Because of my boyfriend's deep love for avocados, this dish is probably one of the things that I make the most. I've tried almost every variation there is: with and without cilantro, substituting a pinch of cumin or summer herbs like refreshing mint or sweet-smelling basil. I've used scallions instead of red onion for a softer taste and added chunks of ripe mango for a more tropical dish. Spicy, mild or ridiculously hot, this dip is always a party favorite — especially if served with some strong margaritas.

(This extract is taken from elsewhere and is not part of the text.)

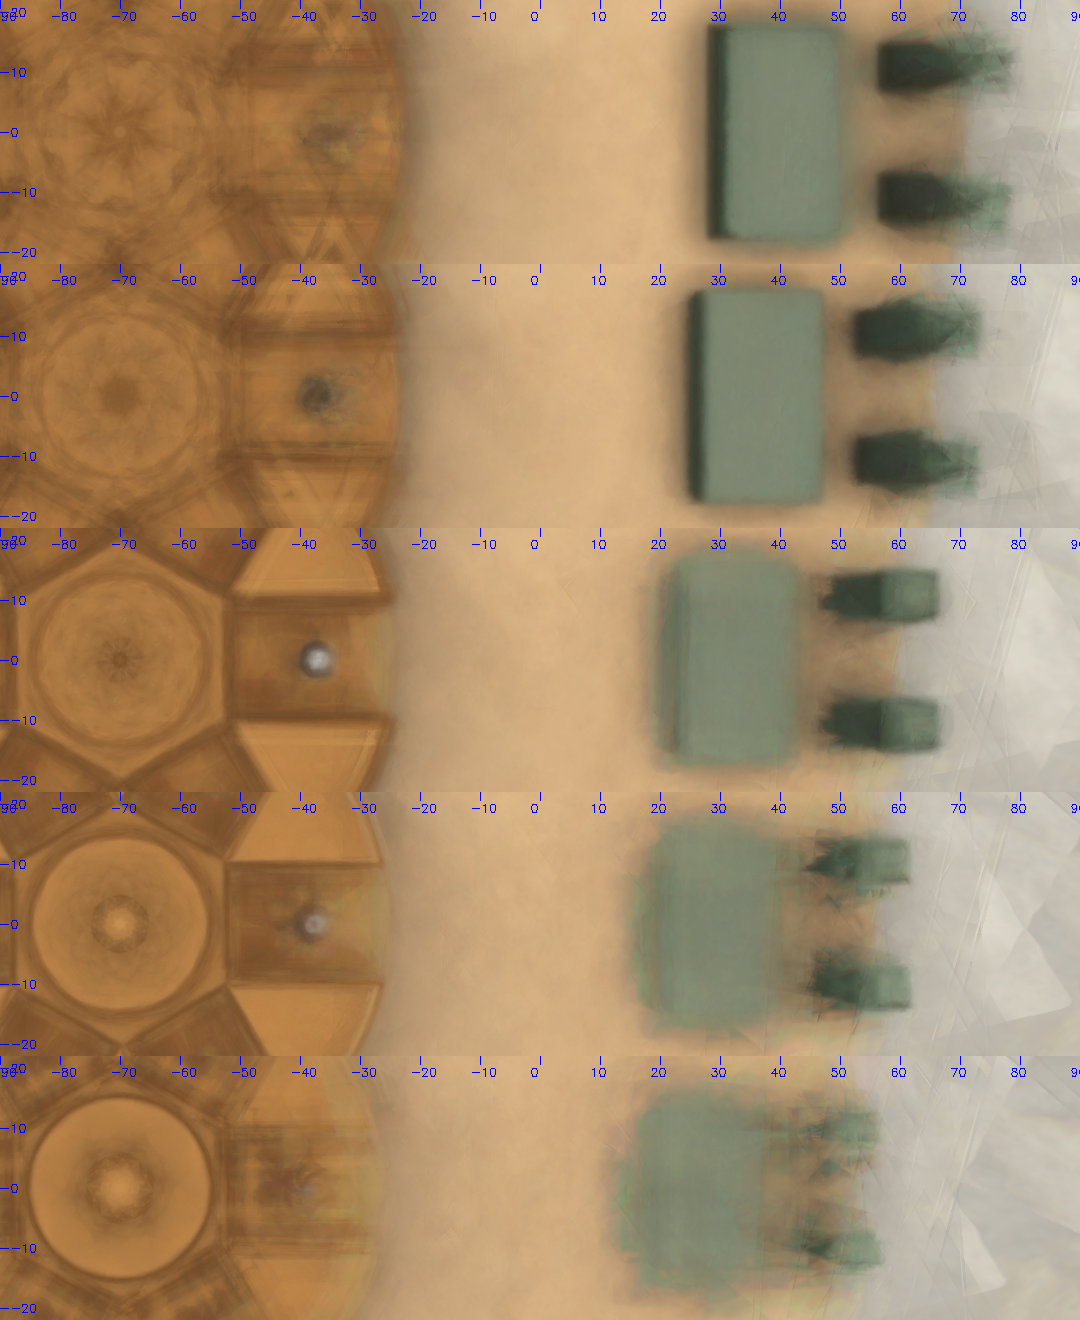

Here is a basic recipe that will serve as a solid foundation for you to play around with some of the variations above. And as the name suggests, it's best made fresh and served immediately.
- 3-4 ripe Hass avocados
- ¼ red onion, finely chopped
- ¼ bunch of cilantro or other fresh herb like mint or basil, chopped
- 1 jalapeño, finely chopped
- Juice of 1-2 limes, to taste
- Good-quality salt, to taste
- Pinch of cayenne (optional)
Open the avocados, slicing them lengthwise, remove the pits and slide the meat out of the skins into a large serving bowl. Using a fork, gently mash the avocados until chunky (you will be combining it with the remaining ingredients, so leave it a little chunkier than you like for now.) Add the remaining ingredients and combine. Season to taste, adding more lime juice and salt as needed. If your guacamole isn't fiery enough, feel free to add a pinch of cayenne to kick up the heat.
Serve with the dipper of your choice (preferably a thick chip, as pictured) or use it to top tacos, burritos or queso.